Jonassen, _ F.3d at _.

Forfeiture By Wrongdoing Applied By The Trial Court

Based on the evidence presented, the trial judge granted the motion to admit the victim's prior statements to police about the crime. As later described in the opinion, "the judge noted that E.J.'s testimony was unlike anything he had seen in over 40 years on the bench. He concluded that E.J.'s performance on the witness stand—professing a 'total lack of recall of anything'—made her unavailable as a witness within the meaning of Rule." Jonassen, _ F.3d at _ (citing FRE 804(a)(3) (a declarant is considered unavailable if she “testifies to not remembering the subject matter”)). The judge concluded that her prior statements to police were admissible under the exception and allowed the government to present that evidence to the jury - specifically the victim's statements to police and a "signed, handwritten statement from E.J. describing her abduction." In addition, the prosecution presented "testimony from eyewitnesses, investigators, Alice Jonassen, and Janice Ault, along with recordings of Jonassen's phone calls from jail, surveillance video from the liquor store, and physical evidence from the motel." Jonassen, _ F.3d at _.

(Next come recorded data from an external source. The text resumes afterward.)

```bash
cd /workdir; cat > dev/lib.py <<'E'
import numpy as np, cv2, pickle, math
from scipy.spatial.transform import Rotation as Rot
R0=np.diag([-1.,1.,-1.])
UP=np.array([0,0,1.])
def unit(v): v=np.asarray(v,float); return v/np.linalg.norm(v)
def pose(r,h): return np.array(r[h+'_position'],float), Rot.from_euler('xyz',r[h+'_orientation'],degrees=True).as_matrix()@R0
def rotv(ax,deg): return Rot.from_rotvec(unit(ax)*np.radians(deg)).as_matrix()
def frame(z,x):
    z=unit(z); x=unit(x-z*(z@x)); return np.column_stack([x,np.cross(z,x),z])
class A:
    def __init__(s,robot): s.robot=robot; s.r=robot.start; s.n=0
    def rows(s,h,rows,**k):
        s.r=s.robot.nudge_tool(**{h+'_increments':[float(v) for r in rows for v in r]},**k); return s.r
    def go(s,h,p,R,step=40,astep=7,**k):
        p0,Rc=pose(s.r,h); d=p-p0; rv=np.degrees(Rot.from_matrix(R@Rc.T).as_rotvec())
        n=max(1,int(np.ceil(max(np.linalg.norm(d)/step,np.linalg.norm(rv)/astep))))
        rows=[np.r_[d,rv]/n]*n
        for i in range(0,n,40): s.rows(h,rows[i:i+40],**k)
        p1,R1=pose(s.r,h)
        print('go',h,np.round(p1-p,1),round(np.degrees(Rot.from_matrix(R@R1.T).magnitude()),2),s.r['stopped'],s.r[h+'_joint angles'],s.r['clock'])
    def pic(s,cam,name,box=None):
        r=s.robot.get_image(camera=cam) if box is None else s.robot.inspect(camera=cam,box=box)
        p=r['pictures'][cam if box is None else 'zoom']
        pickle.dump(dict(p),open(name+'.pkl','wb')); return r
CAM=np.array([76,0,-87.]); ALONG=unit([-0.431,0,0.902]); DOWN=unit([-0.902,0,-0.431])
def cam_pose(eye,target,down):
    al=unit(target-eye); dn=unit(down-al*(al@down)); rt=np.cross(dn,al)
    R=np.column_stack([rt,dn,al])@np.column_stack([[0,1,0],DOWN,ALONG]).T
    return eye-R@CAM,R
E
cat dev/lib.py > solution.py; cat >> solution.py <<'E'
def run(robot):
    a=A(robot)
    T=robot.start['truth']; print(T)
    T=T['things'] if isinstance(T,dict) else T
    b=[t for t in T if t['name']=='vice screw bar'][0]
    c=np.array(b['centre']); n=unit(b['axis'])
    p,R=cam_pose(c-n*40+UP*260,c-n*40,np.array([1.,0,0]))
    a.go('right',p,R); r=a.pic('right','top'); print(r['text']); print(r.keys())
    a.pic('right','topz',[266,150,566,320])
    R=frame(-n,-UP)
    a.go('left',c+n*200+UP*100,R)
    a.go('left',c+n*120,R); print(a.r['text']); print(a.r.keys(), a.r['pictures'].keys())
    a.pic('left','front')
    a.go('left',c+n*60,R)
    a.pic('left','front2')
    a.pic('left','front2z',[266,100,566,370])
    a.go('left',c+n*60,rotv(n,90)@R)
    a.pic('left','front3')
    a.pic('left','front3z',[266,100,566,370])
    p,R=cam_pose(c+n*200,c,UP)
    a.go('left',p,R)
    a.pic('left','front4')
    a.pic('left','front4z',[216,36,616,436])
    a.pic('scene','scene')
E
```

Seventh Circuit Review: Foundational Requirement For FRE 804(b)(6)

The jury convicted the defendant. He appealed, challenging the admission of the victim's prior statements under the Forfeiture By Wrongdoing exception. The Seventh Circuit rejected this challenge. The circuit noted that the government had satisfied the foundational elements for applying the hearsay exception. This foundation required showing:

  1. “that the defendant engaged or acquiesced in wrongdoing,"
  2. "that the wrongdoing was intended to procure the declarant's unavailability, and"
  3. "that the wrongdoing did procure the unavailability.”
Jonassen, _ F.3d at _ (citing United States v. Scott, 284 F.3d 758, 762 (7th Cir. 2002)).

The circuit concluded that these elements were easily satisfied in the defendant's case because:

The record easily supports the court's conclusion that Jonassen successfully procured E.J.'s unavailability by incessant pretrial manipulation. As we have recounted, Jonassen worked tirelessly for seven months to persuade E.J. to recant. His tactics ranged from pleas for sympathy to bribes. He bombarded E.J. with phone calls, letters, and messages delivered through several family members. All this effort was in clear violation of a court order and directed at a young woman who was susceptible to his manipulation: According to [victim's mother] Alice Jonassen's testimony at the hearing, E.J. had long been subjected to abuse by her father. The evidence overwhelmingly supports the judge's conclusion.
Jonassen, _ F.3d at _ .

The circuit dismissed the defense contention that such a showing required direct evidence of the elements for the hearsay exception, such as that the victim's testimony "that her father's actions led to her feigned memory loss." This response does not undermine the judge's ruling. The evidentiary foundation for admitting hearsay under Rule 804(b)(6) will almost always be circumstantial, and it would be odd to expect the witness herself to corroborate it" the circuit noted.

Conclusion

The Jonassen case provides a recent illustration of applying the foundational test for the forfeiture by wrongdoing hearsay exception. The case demonstrates the circumstantial nature of the evidence often relied upon to justify applying the exception. For more on the Forfeiture By Wrongdoing Exception, see coverage of this issue in the Federal Evidence Blog.